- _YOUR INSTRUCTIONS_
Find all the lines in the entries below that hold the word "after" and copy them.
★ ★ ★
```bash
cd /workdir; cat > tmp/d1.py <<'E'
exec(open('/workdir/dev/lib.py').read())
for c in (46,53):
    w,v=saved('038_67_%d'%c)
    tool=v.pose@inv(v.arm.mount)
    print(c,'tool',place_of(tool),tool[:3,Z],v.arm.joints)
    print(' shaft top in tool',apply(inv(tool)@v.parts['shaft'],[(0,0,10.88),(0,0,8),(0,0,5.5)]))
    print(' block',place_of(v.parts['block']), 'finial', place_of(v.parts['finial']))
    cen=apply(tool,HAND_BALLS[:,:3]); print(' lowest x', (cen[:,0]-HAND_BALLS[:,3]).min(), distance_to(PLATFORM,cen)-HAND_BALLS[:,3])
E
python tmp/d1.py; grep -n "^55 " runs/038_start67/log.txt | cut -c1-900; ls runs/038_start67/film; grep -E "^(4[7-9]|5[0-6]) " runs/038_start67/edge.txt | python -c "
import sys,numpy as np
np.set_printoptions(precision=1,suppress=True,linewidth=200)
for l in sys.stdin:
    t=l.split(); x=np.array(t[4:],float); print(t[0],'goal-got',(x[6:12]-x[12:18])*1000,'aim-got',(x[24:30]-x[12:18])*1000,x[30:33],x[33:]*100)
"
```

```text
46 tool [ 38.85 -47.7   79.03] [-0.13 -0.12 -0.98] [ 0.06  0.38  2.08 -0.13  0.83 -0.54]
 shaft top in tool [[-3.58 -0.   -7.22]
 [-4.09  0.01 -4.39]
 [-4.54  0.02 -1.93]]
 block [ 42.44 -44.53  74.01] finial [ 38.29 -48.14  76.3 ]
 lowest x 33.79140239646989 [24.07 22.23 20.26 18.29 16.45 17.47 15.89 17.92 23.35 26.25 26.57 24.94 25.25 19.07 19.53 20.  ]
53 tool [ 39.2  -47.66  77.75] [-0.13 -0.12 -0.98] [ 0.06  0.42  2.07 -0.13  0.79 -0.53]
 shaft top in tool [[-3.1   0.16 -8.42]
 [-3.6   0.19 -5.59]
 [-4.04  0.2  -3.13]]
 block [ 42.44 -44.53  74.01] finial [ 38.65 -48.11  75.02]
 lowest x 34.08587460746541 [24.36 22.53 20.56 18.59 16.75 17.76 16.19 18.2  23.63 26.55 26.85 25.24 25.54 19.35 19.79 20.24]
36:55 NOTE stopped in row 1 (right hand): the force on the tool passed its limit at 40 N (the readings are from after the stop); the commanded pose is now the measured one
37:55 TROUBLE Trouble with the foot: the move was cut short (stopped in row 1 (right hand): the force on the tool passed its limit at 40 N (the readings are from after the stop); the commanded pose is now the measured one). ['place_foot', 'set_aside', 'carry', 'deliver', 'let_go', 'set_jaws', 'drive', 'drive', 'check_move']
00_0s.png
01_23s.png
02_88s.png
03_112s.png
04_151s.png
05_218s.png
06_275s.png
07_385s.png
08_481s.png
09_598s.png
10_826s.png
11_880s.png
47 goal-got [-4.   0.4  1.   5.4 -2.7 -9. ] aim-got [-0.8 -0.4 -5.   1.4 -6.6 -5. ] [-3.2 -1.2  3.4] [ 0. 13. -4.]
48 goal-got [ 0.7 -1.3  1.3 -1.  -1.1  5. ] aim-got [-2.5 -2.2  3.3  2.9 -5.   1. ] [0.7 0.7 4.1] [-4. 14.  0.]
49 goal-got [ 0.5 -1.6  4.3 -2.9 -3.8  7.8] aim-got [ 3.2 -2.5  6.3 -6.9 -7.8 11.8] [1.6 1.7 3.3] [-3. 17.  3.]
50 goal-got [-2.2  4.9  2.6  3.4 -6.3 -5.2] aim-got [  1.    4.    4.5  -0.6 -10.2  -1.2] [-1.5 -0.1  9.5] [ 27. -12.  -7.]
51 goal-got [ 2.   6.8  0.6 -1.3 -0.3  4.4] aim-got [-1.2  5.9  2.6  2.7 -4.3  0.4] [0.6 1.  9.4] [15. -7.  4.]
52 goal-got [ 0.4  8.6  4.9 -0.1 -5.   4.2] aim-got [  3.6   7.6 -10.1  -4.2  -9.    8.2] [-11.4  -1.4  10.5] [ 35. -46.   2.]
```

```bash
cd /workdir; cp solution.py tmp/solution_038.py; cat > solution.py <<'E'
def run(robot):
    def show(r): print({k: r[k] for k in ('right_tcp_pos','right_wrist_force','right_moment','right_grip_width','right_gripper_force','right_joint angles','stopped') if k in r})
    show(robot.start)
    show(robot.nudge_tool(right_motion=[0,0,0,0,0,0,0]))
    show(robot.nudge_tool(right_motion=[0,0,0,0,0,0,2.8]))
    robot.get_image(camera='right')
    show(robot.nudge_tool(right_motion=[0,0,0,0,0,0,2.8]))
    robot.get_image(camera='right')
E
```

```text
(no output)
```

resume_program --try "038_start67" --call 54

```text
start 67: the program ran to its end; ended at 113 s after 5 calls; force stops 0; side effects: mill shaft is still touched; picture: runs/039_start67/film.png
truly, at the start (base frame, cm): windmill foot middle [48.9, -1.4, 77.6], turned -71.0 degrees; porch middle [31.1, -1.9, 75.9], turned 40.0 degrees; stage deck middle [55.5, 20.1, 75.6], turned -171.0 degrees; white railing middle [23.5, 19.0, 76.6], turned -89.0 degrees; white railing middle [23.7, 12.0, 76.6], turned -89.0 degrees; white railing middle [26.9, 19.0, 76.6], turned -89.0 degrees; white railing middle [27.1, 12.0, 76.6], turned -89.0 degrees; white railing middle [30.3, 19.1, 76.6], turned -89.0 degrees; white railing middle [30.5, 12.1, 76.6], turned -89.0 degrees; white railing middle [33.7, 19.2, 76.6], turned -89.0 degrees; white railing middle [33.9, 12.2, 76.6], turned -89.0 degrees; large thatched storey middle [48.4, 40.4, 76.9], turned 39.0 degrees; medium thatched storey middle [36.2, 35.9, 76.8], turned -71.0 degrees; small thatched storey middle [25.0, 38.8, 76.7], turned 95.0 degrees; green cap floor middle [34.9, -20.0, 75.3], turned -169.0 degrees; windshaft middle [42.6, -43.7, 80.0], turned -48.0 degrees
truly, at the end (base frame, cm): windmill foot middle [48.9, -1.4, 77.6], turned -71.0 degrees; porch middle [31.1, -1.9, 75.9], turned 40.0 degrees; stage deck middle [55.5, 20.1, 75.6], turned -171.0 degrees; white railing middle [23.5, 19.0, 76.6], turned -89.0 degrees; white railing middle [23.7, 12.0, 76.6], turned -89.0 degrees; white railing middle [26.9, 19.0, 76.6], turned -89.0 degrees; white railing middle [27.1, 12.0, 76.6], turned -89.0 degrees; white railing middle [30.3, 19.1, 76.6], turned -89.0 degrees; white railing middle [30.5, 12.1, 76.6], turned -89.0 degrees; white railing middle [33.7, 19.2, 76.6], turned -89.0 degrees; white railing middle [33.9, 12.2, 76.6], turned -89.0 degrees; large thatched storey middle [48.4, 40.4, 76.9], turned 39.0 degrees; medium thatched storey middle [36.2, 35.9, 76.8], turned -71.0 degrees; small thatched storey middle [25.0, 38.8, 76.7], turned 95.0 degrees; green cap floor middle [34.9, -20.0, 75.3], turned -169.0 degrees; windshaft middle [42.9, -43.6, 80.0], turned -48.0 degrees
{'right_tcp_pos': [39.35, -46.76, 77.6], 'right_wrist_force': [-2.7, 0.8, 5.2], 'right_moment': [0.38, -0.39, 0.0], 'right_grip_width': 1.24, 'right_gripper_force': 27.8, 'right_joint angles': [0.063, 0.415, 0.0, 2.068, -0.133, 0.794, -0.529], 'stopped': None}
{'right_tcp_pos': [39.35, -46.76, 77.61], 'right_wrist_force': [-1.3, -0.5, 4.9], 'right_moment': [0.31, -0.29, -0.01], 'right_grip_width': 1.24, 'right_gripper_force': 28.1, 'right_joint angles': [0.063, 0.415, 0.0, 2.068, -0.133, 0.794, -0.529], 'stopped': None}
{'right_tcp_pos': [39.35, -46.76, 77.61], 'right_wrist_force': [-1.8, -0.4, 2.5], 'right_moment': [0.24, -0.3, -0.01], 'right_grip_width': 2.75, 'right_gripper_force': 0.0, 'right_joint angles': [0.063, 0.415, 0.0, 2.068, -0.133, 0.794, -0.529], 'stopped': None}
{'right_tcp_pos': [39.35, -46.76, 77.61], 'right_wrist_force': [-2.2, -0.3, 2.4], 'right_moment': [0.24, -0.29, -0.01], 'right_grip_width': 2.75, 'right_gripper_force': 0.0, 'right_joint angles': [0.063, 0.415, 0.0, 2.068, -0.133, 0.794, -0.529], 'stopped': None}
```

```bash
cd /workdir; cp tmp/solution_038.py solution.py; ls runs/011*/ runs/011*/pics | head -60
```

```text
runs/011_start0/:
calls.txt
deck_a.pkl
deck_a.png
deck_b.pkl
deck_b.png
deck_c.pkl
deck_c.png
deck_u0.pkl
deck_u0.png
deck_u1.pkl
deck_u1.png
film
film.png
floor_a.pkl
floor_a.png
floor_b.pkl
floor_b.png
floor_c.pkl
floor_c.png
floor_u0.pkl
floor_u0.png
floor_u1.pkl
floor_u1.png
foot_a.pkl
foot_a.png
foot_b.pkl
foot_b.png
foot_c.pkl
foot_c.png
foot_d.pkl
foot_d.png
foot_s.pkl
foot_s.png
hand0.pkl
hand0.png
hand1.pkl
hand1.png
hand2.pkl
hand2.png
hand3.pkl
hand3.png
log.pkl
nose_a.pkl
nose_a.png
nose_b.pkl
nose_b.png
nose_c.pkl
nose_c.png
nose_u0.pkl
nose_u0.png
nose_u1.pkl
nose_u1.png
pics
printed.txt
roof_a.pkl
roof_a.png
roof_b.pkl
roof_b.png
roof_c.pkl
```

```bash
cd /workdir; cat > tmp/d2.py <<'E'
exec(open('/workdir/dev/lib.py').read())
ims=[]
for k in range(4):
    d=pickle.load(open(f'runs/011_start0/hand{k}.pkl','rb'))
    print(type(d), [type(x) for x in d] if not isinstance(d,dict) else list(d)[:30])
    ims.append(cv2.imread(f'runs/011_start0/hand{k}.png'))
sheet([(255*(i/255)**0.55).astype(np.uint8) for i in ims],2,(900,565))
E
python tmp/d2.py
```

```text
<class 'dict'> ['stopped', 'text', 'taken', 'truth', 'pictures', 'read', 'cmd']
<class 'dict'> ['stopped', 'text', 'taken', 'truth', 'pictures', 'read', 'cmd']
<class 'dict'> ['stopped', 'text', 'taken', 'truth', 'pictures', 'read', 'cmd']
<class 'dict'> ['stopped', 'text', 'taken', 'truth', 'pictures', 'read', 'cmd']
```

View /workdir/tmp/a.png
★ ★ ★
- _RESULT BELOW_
36:55 NOTE stopped in row 1 (right hand): the force on the tool passed its limit at 40 N (the readings are from after the stop); the commanded pose is now the measured one
37:55 TROUBLE Trouble with the foot: the move was cut short (stopped in row 1 (right hand): the force on the tool passed its limit at 40 N (the readings are from after the stop); the commanded pose is now the measured one). ['place_foot', 'set_aside', 'carry', 'deliver', 'let_go', 'set_jaws', 'drive', 'drive', 'check_move']
start 67: the program ran to its end; ended at 113 s after 5 calls; force stops 0; side effects: mill shaft is still touched; picture: runs/039_start67/film.png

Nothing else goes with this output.